Le Tribunal Administratif de Châlons-en-Champagne, statuant en référé, a fait droit à la demande de la commune de Troissy fondée sur l'article L. 511-9 du code de la construction et de l'habitation. Cette demande visait à faire désigner un expert pour examiner un immeuble appartenant à l'établissement Diderot Education, dont un mur d'enceinte s'est effondré sur la voie publique, présentant un danger pour la sécurité. Le juge a désigné un expert avec pour mission de constater l'état du bâtiment et d'évaluer la gravité du danger dans un délai de vingt-quatre heures. La décision a été prise sur le fondement des articles L. 511-9 du code de la construction et de l'habitation et R. 531-1 du code de justice administrative.
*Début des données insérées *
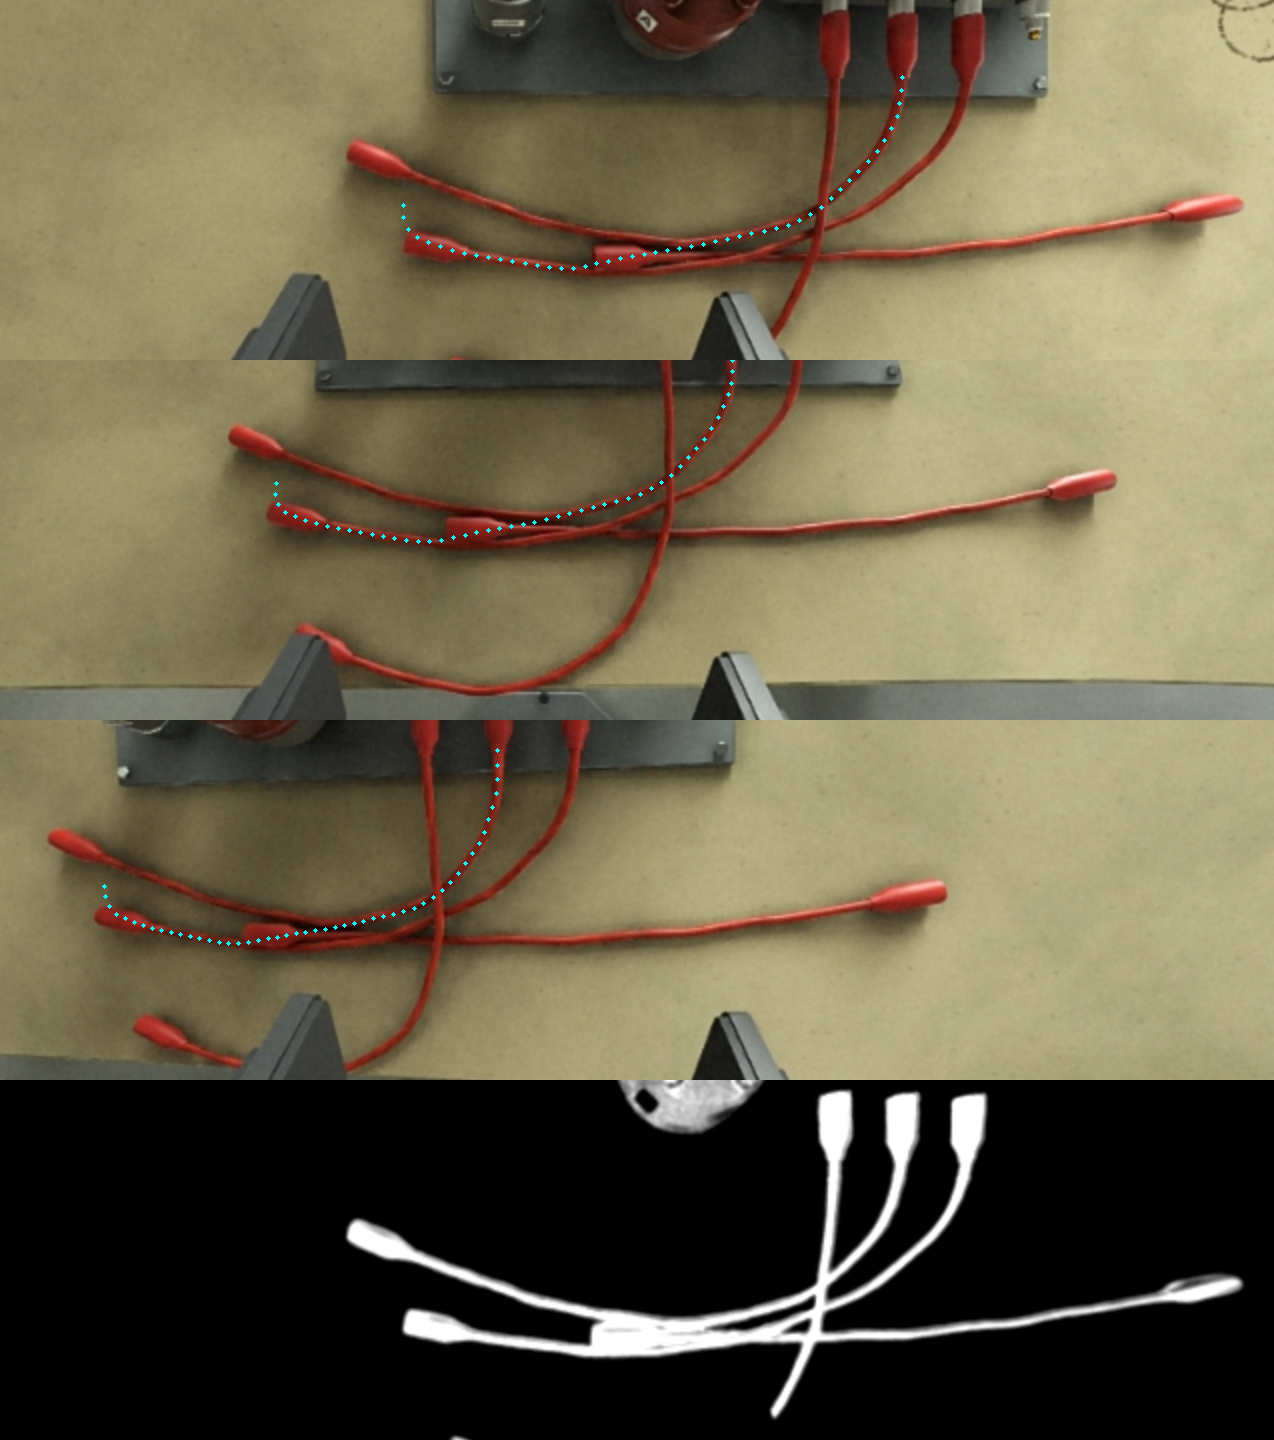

Le Tribunal Administratif de Châlons-en-Champagne a rejeté la requête de M. A, ressortissant bangladais, qui demandait l'annulation de son autorisation provisoire de séjour du 3 septembre 2024. Le tribunal a relevé d'office l'irrecevabilité des conclusions, considérant que cette autorisation est un acte favorable ne faisant pas grief, car elle permet au requérant de se maintenir sur le territoire pendant l'examen de sa demande de titre de séjour. Les circonstances de précarité ou de délai alléguées sont sans incidence sur ce caractère. En conséquence, les conclusions à fin d'annulation, d'injonction et au titre des frais de justice ont été rejetées, sans application de textes spécifiques autres que le code de justice administrative.